Activist gets four years for subversion
Activist gets four years for subversion
SURABAYA (JP): A Democratic People's Party (PRD) student
activist was sentenced to four years here yesterday for
subversion.
The 25-year-old M. Soleh, who sat wearing a red headband
inscribed with "Democracy or Death" when the verdict was read
out, branded his trial mere play acting afterward.
"The council of judges should not be taken seriously. I am not
guilty and I reject this verdict," he screamed upon hearing the
decision.
The court was packed, mostly with Surabaya student activists.

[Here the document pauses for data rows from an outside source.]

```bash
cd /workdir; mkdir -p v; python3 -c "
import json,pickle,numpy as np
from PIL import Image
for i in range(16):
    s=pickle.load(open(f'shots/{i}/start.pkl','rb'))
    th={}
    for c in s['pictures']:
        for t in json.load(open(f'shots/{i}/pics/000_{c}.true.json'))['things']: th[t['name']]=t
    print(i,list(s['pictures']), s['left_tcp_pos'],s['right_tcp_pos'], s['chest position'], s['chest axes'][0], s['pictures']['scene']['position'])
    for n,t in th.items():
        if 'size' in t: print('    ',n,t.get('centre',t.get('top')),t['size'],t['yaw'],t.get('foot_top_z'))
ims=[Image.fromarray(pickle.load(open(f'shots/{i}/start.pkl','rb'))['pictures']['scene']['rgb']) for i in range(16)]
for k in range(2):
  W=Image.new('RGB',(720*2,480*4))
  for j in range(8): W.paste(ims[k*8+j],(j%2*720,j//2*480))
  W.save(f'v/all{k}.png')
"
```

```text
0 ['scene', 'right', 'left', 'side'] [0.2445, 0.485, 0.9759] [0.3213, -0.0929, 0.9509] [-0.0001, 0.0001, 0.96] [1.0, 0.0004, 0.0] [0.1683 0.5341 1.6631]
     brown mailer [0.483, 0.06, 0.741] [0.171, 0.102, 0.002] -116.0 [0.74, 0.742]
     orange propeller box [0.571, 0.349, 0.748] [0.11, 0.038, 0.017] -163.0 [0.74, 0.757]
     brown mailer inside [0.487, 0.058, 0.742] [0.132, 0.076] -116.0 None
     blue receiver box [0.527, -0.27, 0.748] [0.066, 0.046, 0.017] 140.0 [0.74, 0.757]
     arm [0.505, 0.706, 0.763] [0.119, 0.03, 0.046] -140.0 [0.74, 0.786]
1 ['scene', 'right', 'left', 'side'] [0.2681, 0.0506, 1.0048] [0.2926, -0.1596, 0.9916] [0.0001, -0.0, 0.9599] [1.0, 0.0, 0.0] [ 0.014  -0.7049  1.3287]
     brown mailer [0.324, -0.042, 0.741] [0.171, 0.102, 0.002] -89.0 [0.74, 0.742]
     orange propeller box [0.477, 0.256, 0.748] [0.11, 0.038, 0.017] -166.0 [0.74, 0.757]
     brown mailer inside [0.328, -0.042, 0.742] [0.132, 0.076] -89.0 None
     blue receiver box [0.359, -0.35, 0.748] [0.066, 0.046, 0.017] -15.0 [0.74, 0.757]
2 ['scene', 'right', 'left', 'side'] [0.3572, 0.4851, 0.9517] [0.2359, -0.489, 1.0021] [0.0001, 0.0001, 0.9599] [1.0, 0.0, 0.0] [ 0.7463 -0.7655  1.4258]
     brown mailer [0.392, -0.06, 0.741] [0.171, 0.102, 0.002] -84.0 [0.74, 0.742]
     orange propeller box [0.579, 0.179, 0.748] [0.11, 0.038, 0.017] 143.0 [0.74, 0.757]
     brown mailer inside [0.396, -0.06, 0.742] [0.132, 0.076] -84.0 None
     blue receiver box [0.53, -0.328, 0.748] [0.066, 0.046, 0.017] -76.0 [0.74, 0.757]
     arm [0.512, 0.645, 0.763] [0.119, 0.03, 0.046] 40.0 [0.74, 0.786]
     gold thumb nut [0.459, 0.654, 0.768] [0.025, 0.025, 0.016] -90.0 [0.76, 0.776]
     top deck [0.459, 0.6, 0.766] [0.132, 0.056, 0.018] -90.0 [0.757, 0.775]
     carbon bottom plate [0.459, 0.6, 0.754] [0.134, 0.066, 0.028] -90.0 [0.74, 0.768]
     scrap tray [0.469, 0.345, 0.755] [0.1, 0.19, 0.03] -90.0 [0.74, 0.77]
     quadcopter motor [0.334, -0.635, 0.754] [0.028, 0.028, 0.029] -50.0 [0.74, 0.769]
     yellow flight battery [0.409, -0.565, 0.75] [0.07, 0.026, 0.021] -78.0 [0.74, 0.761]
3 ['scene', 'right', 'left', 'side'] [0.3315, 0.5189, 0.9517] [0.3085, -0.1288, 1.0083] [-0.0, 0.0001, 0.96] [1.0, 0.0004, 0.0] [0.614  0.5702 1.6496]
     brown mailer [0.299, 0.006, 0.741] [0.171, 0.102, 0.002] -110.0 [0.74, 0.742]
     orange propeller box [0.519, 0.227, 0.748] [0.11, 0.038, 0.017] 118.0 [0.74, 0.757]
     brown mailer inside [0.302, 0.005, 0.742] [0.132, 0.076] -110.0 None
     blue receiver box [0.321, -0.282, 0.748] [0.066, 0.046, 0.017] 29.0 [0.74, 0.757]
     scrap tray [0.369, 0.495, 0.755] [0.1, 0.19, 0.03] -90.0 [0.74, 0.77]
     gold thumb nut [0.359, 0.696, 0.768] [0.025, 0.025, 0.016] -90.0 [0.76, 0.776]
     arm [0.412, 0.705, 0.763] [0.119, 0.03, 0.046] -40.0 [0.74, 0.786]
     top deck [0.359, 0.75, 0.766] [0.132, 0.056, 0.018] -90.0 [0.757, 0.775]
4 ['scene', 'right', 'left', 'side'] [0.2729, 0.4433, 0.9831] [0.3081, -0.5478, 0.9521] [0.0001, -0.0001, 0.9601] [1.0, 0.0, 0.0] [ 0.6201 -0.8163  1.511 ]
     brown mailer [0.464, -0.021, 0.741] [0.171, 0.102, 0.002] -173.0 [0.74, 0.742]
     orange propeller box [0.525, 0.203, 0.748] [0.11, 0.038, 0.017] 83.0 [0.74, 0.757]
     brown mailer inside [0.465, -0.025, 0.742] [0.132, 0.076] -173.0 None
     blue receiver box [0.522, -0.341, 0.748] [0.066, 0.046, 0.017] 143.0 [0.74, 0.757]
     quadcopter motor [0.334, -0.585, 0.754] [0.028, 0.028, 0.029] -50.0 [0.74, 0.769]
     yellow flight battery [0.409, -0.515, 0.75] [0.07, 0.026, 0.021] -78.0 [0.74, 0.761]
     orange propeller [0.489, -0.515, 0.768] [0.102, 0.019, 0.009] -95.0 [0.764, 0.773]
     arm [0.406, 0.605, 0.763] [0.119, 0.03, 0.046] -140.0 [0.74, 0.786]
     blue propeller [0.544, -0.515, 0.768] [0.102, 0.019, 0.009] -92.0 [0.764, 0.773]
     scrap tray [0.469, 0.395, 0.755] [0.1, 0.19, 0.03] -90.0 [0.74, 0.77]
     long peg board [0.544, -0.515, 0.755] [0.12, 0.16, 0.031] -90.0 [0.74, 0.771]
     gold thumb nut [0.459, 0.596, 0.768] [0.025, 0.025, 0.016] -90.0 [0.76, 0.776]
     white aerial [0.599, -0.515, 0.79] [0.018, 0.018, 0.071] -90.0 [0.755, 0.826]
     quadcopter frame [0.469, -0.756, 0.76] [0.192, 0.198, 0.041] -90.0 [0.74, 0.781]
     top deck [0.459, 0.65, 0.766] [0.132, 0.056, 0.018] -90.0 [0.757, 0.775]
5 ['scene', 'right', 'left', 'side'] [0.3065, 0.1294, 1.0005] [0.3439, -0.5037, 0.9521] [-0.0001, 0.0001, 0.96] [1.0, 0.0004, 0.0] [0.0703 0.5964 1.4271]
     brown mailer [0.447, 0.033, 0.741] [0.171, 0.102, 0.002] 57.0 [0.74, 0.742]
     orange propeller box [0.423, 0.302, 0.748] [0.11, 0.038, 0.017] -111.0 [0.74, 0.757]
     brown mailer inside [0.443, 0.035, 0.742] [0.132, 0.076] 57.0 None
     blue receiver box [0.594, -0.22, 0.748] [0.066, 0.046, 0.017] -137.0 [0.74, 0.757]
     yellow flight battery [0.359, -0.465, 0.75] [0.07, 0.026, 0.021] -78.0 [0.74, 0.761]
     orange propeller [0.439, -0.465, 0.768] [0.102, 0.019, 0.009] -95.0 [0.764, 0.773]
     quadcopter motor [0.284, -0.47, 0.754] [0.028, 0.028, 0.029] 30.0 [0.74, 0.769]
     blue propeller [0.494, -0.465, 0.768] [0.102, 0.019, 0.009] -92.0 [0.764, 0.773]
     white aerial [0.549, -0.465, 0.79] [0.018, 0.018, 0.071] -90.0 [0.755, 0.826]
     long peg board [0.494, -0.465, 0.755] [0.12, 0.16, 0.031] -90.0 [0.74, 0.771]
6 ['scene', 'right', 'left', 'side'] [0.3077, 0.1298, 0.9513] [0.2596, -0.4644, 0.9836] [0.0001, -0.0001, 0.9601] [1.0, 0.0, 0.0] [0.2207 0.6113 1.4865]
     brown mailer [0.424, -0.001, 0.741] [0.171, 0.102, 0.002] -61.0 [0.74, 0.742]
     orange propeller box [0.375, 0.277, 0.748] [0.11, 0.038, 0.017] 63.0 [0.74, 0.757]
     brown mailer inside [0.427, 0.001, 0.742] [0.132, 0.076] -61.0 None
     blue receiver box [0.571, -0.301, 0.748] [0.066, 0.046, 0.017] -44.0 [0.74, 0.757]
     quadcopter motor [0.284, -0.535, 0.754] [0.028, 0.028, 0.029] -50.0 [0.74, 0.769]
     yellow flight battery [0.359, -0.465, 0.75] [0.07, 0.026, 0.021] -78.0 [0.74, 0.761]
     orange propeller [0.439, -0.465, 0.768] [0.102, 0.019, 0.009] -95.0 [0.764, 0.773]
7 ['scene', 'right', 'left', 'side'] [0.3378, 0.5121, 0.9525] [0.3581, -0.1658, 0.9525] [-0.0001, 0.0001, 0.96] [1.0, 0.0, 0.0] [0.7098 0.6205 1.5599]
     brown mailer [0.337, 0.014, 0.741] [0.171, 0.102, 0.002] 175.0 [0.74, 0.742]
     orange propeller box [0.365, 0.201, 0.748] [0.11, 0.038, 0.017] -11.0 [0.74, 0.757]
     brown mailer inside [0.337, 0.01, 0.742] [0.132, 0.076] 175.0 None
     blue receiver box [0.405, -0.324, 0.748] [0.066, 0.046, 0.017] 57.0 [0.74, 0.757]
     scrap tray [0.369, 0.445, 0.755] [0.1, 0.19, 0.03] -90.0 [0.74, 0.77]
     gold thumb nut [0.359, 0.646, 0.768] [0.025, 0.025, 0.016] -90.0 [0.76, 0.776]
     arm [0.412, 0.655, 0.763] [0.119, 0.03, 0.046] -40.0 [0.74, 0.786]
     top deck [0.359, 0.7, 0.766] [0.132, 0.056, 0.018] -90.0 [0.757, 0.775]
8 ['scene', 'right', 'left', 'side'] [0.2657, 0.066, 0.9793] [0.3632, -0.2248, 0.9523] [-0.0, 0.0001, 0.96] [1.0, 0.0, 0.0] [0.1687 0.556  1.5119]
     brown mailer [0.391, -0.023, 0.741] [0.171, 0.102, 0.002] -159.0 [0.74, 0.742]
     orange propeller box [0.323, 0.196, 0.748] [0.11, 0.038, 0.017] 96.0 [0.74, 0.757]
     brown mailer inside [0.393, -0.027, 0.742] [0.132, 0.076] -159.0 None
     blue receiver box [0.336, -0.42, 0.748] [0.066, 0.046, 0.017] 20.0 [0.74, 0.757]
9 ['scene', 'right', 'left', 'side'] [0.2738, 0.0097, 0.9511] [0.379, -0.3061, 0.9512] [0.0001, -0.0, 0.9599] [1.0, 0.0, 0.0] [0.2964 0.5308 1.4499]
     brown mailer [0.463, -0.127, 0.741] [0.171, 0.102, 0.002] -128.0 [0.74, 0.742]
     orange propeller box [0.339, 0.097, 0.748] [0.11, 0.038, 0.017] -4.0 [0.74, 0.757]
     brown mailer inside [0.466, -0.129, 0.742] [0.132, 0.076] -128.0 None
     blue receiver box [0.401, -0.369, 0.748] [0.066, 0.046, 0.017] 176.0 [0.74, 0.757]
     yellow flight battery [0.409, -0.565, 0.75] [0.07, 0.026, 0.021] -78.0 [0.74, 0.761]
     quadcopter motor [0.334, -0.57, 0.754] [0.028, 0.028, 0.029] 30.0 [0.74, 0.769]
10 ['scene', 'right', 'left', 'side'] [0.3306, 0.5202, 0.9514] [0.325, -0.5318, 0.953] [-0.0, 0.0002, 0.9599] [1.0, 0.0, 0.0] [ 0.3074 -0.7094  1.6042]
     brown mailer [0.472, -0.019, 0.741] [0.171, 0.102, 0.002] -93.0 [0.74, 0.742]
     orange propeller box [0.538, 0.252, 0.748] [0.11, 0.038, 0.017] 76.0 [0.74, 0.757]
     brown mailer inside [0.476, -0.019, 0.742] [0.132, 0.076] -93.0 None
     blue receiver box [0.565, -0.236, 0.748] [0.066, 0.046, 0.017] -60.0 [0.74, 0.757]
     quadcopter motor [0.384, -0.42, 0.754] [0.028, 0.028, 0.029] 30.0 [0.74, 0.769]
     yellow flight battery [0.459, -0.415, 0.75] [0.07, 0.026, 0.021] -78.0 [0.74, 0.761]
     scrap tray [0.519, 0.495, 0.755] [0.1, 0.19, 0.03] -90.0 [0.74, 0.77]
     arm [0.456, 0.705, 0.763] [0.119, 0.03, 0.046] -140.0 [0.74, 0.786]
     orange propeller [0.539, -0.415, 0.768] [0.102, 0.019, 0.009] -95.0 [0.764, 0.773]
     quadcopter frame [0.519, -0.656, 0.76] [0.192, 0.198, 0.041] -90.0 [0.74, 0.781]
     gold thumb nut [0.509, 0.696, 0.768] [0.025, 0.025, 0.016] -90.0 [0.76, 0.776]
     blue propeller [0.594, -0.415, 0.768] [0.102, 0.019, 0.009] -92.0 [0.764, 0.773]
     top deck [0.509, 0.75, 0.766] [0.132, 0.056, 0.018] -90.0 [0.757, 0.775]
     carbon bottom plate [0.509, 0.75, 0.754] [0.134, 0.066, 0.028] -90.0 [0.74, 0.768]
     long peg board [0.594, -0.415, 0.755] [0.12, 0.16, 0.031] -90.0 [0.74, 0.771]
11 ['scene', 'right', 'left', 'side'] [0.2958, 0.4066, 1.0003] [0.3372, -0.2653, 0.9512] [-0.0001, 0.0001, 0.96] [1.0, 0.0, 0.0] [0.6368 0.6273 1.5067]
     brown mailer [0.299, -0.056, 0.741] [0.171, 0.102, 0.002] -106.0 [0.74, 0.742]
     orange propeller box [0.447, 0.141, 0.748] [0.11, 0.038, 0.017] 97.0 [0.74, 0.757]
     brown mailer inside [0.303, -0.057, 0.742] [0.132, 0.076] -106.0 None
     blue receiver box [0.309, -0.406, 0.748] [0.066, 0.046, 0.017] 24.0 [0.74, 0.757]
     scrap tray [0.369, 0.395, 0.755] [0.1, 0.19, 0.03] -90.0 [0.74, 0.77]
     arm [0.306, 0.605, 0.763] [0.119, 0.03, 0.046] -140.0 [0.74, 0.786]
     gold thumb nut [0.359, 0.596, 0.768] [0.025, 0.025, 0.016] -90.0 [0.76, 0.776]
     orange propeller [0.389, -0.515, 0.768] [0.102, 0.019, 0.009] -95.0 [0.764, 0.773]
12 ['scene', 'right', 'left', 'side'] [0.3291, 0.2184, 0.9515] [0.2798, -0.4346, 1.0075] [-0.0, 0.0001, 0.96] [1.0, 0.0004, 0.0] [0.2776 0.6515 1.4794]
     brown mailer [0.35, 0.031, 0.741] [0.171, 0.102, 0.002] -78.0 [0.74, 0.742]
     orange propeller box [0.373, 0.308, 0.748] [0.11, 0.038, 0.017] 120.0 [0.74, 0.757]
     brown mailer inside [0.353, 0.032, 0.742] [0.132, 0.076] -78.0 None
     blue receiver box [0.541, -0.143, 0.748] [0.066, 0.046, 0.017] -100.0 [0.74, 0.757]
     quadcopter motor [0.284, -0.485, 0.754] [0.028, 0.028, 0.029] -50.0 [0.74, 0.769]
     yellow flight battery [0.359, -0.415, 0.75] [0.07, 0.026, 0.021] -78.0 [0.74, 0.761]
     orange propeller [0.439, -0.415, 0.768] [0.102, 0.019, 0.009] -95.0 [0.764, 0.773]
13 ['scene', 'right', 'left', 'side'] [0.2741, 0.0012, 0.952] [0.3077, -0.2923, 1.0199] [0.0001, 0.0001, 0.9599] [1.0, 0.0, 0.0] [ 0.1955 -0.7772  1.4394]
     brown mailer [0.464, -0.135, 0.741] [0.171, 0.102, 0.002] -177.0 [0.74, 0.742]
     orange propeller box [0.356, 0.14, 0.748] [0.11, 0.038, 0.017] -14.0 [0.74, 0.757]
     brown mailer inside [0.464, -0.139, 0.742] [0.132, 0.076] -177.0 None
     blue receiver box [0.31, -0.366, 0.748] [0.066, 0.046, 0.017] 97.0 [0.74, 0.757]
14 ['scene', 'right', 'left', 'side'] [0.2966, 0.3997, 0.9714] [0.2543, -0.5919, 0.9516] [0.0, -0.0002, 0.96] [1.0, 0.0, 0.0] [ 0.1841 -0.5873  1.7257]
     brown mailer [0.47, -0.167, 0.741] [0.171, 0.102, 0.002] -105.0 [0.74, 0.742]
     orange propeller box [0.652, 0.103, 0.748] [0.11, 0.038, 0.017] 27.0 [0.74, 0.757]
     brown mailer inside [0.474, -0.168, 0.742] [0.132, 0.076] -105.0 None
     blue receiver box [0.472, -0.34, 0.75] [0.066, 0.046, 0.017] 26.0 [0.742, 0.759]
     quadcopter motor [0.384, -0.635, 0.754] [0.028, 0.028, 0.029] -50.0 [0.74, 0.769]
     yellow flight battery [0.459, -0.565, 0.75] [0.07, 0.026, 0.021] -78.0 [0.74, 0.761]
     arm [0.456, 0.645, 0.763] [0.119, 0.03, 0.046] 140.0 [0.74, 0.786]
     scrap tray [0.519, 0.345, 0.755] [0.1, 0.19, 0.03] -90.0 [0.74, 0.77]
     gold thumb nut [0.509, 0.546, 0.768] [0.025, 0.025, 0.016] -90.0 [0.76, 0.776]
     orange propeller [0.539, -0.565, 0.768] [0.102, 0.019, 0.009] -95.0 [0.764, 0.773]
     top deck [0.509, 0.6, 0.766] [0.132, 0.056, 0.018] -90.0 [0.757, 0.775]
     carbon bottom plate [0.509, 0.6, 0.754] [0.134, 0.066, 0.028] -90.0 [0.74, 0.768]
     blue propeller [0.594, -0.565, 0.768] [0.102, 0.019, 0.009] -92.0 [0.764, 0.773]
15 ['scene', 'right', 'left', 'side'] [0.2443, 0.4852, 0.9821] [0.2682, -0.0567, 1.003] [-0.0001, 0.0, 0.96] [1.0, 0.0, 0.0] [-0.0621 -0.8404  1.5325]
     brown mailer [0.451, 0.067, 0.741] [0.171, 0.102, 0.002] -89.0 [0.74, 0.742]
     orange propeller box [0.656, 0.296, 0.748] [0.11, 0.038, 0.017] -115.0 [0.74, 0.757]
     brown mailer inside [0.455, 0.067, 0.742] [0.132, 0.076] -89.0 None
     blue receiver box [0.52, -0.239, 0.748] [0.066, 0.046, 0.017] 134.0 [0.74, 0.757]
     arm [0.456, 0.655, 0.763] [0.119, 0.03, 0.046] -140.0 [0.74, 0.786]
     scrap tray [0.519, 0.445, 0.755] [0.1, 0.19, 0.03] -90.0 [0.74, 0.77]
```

Prosecutor Ida Kemang Pulawidana had previously sought a five
year jail term for the politics student at Surabaya's Wijaya
Kusuma University.
Soleh is the last of three subversion defendants to be jailed
by the Surabaya district court. The other two, Dita Indahsari and
Coen Husein Pontoh, were sentenced Tuesday to six and four years
respectively.
Like Dita and Pontoh, Soleh was found guilty of sowing hatred
against the government and undermining national unity when he
helped organize a massive demonstration in Surabaya last July.
The judges said that Soleh was guilty of organizing a series
of antigovernment activities besides the labor strike involving
an estimated 10,000 workers from 10 factories in the western
suburbs of the East Java capital.
The verdict declared that Soleh and the other activists had
jeopardized national stability and reduced workers' productivity
when they led the labor strike.
Soleh was the leader of the local branch of Student Solidarity
for Democracy, which had affiliated to the unrecognized PRD.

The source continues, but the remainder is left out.